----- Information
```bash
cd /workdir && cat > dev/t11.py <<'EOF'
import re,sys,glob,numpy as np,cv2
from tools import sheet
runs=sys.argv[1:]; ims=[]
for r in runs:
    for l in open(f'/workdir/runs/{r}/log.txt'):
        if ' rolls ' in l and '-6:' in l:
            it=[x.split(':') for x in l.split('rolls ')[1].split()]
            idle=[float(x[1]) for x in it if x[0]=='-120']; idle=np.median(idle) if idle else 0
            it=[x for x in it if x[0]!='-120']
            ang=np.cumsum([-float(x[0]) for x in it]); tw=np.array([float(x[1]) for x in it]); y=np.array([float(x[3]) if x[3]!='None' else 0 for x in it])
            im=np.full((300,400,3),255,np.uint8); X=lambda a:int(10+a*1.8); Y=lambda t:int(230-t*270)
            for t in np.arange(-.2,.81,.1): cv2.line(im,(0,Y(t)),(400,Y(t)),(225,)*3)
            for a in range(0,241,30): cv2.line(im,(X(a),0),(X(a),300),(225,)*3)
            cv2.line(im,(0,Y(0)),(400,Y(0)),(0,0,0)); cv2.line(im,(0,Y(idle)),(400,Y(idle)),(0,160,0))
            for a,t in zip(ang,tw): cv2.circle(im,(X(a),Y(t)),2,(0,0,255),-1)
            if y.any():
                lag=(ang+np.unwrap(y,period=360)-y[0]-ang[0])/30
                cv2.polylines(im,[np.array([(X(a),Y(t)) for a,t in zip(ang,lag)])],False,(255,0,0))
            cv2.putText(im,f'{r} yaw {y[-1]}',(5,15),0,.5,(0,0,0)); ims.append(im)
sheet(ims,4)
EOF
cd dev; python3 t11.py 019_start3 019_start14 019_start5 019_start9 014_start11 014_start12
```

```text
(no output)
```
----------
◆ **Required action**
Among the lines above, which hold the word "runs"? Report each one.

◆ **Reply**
runs=sys.argv[1:]; ims=[]
for r in runs:
    for l in open(f'/workdir/runs/{r}/log.txt'):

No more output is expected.